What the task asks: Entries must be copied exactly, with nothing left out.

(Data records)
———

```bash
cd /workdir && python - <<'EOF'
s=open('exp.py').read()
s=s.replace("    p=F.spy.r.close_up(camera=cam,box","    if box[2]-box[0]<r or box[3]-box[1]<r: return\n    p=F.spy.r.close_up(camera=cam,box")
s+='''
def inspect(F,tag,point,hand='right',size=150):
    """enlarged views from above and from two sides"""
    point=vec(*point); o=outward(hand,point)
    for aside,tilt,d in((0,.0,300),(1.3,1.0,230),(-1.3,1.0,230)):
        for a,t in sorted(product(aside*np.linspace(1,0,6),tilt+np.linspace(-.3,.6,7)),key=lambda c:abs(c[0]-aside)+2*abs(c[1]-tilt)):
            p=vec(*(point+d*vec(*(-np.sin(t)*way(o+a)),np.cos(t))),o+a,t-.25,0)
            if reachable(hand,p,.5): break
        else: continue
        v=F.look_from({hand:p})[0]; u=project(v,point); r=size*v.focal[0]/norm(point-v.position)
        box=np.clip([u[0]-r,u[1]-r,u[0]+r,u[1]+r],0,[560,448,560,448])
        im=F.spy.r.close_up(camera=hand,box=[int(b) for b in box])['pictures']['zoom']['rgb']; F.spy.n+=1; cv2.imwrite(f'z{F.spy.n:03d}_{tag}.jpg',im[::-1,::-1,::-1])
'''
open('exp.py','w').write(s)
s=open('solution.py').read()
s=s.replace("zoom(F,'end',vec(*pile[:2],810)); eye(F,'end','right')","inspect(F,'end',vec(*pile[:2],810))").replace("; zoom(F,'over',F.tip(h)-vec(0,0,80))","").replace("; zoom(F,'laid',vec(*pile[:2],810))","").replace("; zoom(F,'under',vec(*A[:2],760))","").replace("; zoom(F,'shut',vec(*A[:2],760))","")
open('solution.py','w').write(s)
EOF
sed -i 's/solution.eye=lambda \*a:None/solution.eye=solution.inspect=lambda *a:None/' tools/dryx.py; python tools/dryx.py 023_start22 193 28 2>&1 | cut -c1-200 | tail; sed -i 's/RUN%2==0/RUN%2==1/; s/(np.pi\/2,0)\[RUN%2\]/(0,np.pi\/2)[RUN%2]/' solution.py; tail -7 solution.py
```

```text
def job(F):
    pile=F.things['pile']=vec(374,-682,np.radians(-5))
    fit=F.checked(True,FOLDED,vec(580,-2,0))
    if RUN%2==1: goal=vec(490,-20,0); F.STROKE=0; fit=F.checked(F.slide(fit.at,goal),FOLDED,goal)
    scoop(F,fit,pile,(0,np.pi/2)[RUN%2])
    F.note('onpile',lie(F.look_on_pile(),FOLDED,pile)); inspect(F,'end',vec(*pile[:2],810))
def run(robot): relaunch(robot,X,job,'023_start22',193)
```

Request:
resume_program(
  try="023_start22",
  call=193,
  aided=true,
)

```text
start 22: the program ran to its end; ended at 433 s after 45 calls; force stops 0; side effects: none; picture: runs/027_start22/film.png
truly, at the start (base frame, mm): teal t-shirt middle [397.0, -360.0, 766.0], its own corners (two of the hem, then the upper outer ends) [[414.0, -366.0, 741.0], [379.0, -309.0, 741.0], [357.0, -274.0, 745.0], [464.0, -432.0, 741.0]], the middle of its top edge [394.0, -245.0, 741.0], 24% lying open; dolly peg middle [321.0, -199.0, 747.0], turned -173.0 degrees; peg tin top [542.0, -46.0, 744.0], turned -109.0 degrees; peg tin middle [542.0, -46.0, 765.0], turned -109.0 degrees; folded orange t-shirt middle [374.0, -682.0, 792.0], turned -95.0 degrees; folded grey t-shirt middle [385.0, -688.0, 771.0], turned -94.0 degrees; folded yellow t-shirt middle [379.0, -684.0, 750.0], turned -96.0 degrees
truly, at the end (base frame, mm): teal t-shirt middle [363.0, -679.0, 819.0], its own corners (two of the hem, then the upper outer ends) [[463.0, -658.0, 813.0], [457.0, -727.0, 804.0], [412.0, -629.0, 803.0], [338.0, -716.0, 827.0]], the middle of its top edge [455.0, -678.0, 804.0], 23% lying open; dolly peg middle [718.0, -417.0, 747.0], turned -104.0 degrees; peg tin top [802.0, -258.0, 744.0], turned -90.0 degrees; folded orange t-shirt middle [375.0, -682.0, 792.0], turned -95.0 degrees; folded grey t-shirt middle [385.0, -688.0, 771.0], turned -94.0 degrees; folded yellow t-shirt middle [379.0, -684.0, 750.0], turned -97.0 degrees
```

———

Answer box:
```bash
cd /workdir && python - <<'EOF'
s=open('exp.py').read()
s=s.replace("    p=F.spy.r.close_up(camera=cam,box","    if box[2]-box[0]<r or box[3]-box[1]<r: return\n    p=F.spy.r.close_up(camera=cam,box")
s+='''
def inspect(F,tag,point,hand='right',size=150):
    """enlarged views from above and from two sides"""
    point=vec(*point); o=outward(hand,point)
    for aside,tilt,d in((0,.0,300),(1.3,1.0,230),(-1.3,1.0,230)):
        for a,t in sorted(product(aside*np.linspace(1,0,6),tilt+np.linspace(-.3,.6,7)),key=lambda c:abs(c[0]-aside)+2*abs(c[1]-tilt)):
            p=vec(*(point+d*vec(*(-np.sin(t)*way(o+a)),np.cos(t))),o+a,t-.25,0)
            if reachable(hand,p,.5): break
        else: continue
        v=F.look_from({hand:p})[0]; u=project(v,point); r=size*v.focal[0]/norm(point-v.position)
        box=np.clip([u[0]-r,u[1]-r,u[0]+r,u[1]+r],0,[560,448,560,448])
        im=F.spy.r.close_up(camera=hand,box=[int(b) for b in box])['pictures']['zoom']['rgb']; F.spy.n+=1; cv2.imwrite(f'z{F.spy.n:03d}_{tag}.jpg',im[::-1,::-1,::-1])
'''
open('exp.py','w').write(s)
s=open('solution.py').read()
s=s.replace("zoom(F,'end',vec(*pile[:2],810)); eye(F,'end','right')","inspect(F,'end',vec(*pile[:2],810))").replace("; zoom(F,'over',F.tip(h)-vec(0,0,80))","").replace("; zoom(F,'laid',vec(*pile[:2],810))","").replace("; zoom(F,'under',vec(*A[:2],760))","").replace("; zoom(F,'shut',vec(*A[:2],760))","")
open('solution.py','w').write(s)
EOF
sed -i 's/solution.eye=lambda \*a:None/solution.eye=solution.inspect=lambda *a:None/' tools/dryx.py; python tools/dryx.py 023_start22 193 28 2>&1 | cut -c1-200 | tail; sed -i 's/RUN%2==0/RUN%2==1/; s/(np.pi\/2,0)\[RUN%2\]/(0,np.pi\/2)[RUN%2]/' solution.py; tail -7 solution.py
```

```text
def job(F):
    pile=F.things['pile']=vec(374,-682,np.radians(-5))
    fit=F.checked(True,FOLDED,vec(580,-2,0))
    if RUN%2==1: goal=vec(490,-20,0); F.STROKE=0; fit=F.checked(F.slide(fit.at,goal),FOLDED,goal)
    scoop(F,fit,pile,(0,np.pi/2)[RUN%2])
    F.note('onpile',lie(F.look_on_pile(),FOLDED,pile)); inspect(F,'end',vec(*pile[:2],810))
def run(robot): relaunch(robot,X,job,'023_start22',193)
```

Request:
resume_program(
  try="023_start22",
  call=193,
  aided=true,
)

```text
start 22: the program ran to its end; ended at 433 s after 45 calls; force stops 0; side effects: none; picture: runs/027_start22/film.png
truly, at the start (base frame, mm): teal t-shirt middle [397.0, -360.0, 766.0], its own corners (two of the hem, then the upper outer ends) [[414.0, -366.0, 741.0], [379.0, -309.0, 741.0], [357.0, -274.0, 745.0], [464.0, -432.0, 741.0]], the middle of its top edge [394.0, -245.0, 741.0], 24% lying open; dolly peg middle [321.0, -199.0, 747.0], turned -173.0 degrees; peg tin top [542.0, -46.0, 744.0], turned -109.0 degrees; peg tin middle [542.0, -46.0, 765.0], turned -109.0 degrees; folded orange t-shirt middle [374.0, -682.0, 792.0], turned -95.0 degrees; folded grey t-shirt middle [385.0, -688.0, 771.0], turned -94.0 degrees; folded yellow t-shirt middle [379.0, -684.0, 750.0], turned -96.0 degrees
truly, at the end (base frame, mm): teal t-shirt middle [363.0, -679.0, 819.0], its own corners (two of the hem, then the upper outer ends) [[463.0, -658.0, 813.0], [457.0, -727.0, 804.0], [412.0, -629.0, 803.0], [338.0, -716.0, 827.0]], the middle of its top edge [455.0, -678.0, 804.0], 23% lying open; dolly peg middle [718.0, -417.0, 747.0], turned -104.0 degrees; peg tin top [802.0, -258.0, 744.0], turned -90.0 degrees; folded orange t-shirt middle [375.0, -682.0, 792.0], turned -95.0 degrees; folded grey t-shirt middle [385.0, -688.0, 771.0], turned -94.0 degrees; folded yellow t-shirt middle [379.0, -684.0, 750.0], turned -97.0 degrees
```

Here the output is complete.